Ao analisar os processos
de destruição ambiental, identificam-se, geralmente, uma série de
causas, que se classificam em diretas e em subjacentes. Por exemplo,
uma das causas diretas da destruição de florestas é sua conversão
em monoculturas de soja (Brasil, Paraguai), de dendezeiros (Indonésia,
Malásia, Papua Nova Guiné, Colômbia), de pinheiros (Chile), de eucaliptos
(Brasil, Equador). Contudo, por trás dessa causa facilmente identificável
há outras- as subjacentes- que foram as que, definitivamente, determinaram
e fizeram possível essa conversão.
Tais causas subjacentes
podem ser variadas e estar inter- relacionadas: a abertura das estradas
que permitiram o ingresso das empresas à floresta; os créditos da
Banca Multilateral que viabilizaram a construção dessas estradas;
as pressões do Fundo Monetário Internacional para aumentar as exportações
para o pagamento da dívida externa; o assessoramento da FAO e outros
organismos de “cooperação” na promoção dessas culturas; a promoção
dos agrocombustíveis pela União Européia, entre outras.
Contudo, quase todos
os processos de destruição ambiental partilham uma mesma causa subjacente:
o consumo excessivo. Os exemplos a esse respeito são profusos. A
destruição social e ambiental de indústrias como a petroleira, mineira,
madeireira ou camaroneira já tem sido amplamente documentada. Se
bem os produtos assim obtidos são consumidos em muitos países, o
principal consumo tem lugar em um número relativamente pequeno de
países: os Estados Unidos, o Japão e os membros da União Européia,
por citar os mais óbvios. Esse consumo constitui então a causa subjacente
comum da destruição dos territórios e meios de sobrevivência de
numerosas comunidades do mundo.
No caso do papel e
do papelão, o consumo mundial já tem ultrapassado de longe o limiar
da sustentabilidade. Contudo, a indústria que disso se beneficia
pretende incrementá- lo ainda mais. Contrariamente ao que afirma
a publicidade das empresas, esse aumento não visa satisfazer as
reais necessidades de papel das pessoas, e sim a aumentar o uso
de papel e papelão para embalagem, que constitui mais de 50% do
total produzido. Ao mesmo tempo, o aumento também não visa produzir
mais livros de texto ou cadernos, e sim a inventar novas “necessidades”
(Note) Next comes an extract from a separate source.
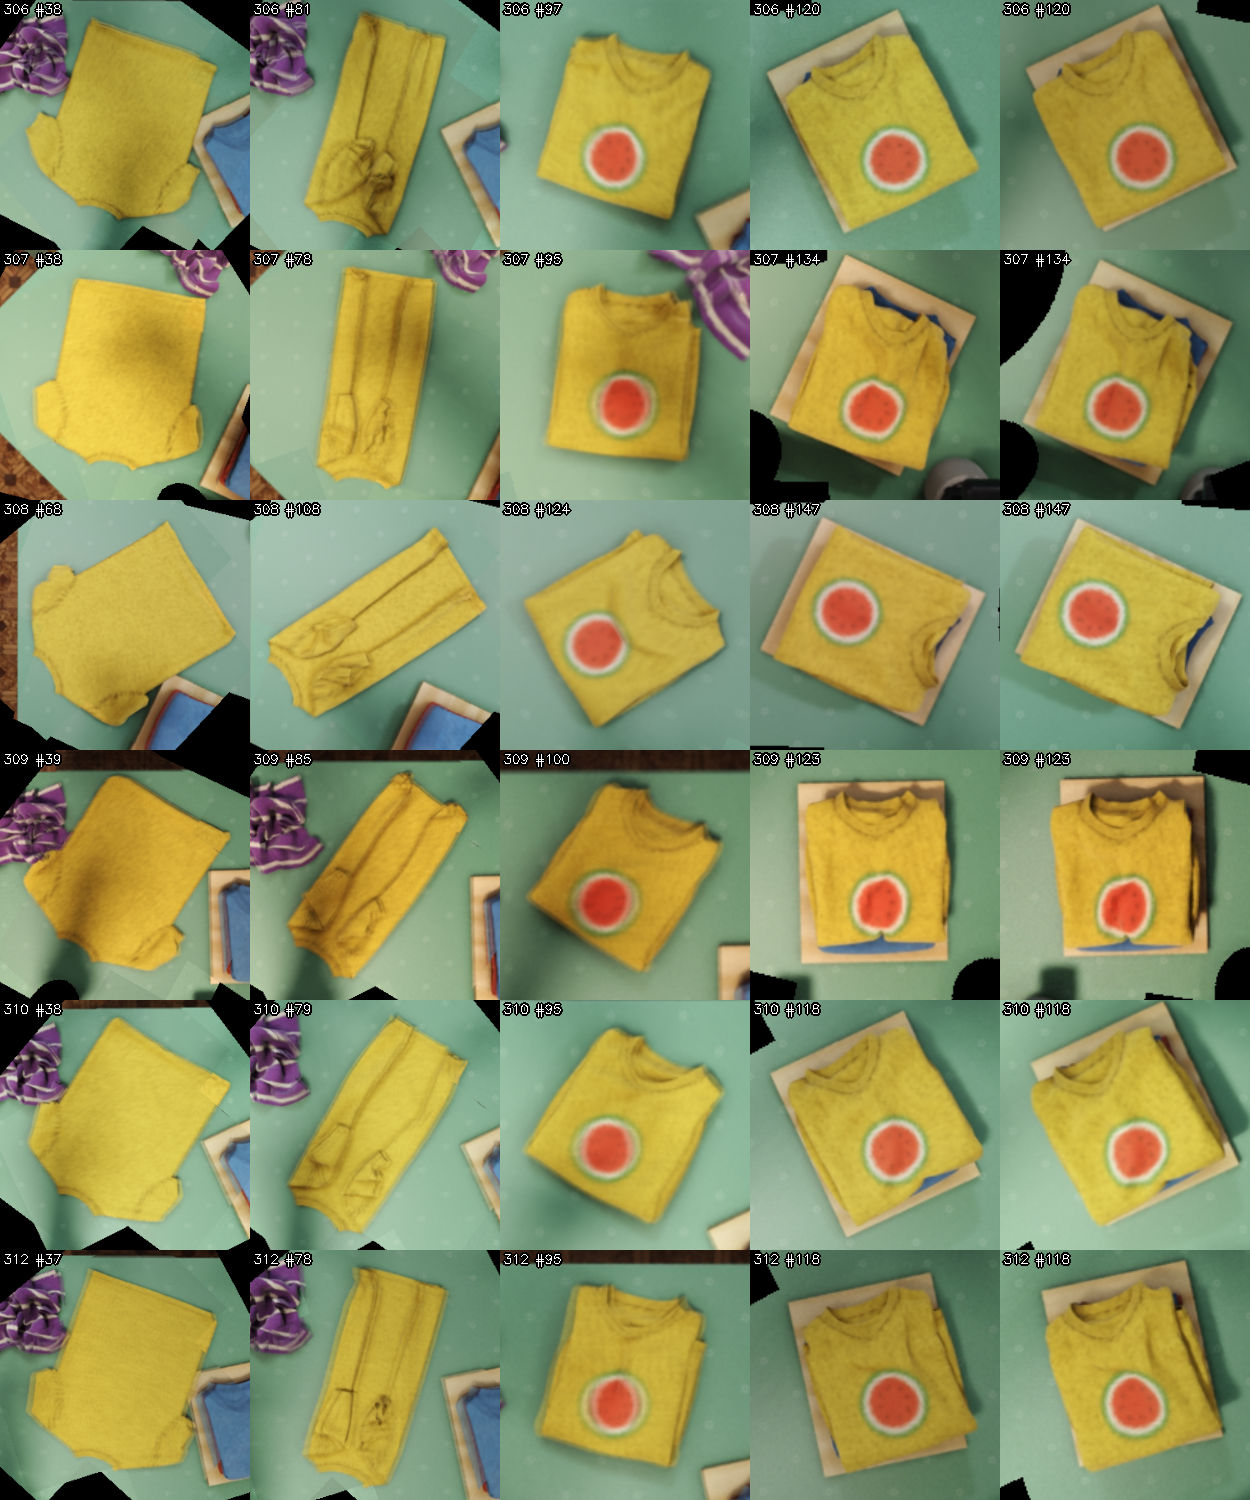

de produtos descartáveis (por exemplo, copos, toalhas de mesa e
guardanapos de papel), que após um único uso passam a alimentar
as montanhas de lixo nos países ricos.
Um consumo desse tipo
de papel e papelão exige um fornecimento contínuo de enormes quantidades
de matéria- prima abundante, homogênea e barata. Para isso, a indústria
papeleira apelou inicialmente a uma fonte de matéria- prima que
parecia inesgotável: as florestas localizadas na Europa, Japão,
Estados Unidos e Canadá. Contudo, o consumo excessivo determinou
que esse recurso começasse a se esgotar e a indústria passou então
a instalar grandes monoculturas de árvores de rápido crescimento
(eucaliptos, acácias, pinheiros), que resultaram na destruição de
florestas e pradarias de países do Sul (e inclusive de algumas regiões
do Norte). Essas plantações, em contínua expansão, agora estão passando
a ser sua principal fonte de matéria- prima para a produção de papel.
Mais recentemente, a indústria tem começado a deslocar a produção
de celulose para o Sul- nos arredores das plantações de árvores-
a fim de abastecer suas plantas de papel localizadas perto dos principais
mercados: no Norte consumidor.
Esse deslocamento tem
vários objetivos, o primeiro deles é o barateamento dos custos através
do acesso a terra barata (além de ser onde as árvores crescem 10
vezes mais rapidamente que no Norte), mão-de-obra barata, apoio
governamental e escassos controles ambientais. O segundo objetivo,
vinculado ao primeiro, consiste em aumentar a produção de celulose
barata, para poder assim criar novas "necessidades" de
consumo de papel. Ao atingir esses dois objetivos é possível alcançar
o terceiro e mais importante: aumentar os lucros da indústria.
Contudo, esses custos
economicamente “baratos” para as empresas resultam social e ambientalmente
muito caros para aqueles que os sofrem. O avanço das plantações
e as fábricas de celulose vem sendo resistido por inúmeras populações
locais na África, Ásia e América Latina, que se vinculam a organizações
e processos no Norte para agirem em forma mais coordenada. A fim
de colaborar nesse processo, nesta edição do boletim incluímos uma
seção especial sobre a questão do consumo de papel, que esperamos
que seja útil para tod@s @s que estão envolvid@s- tanto no Sul quanto
no Norte- nessa luta.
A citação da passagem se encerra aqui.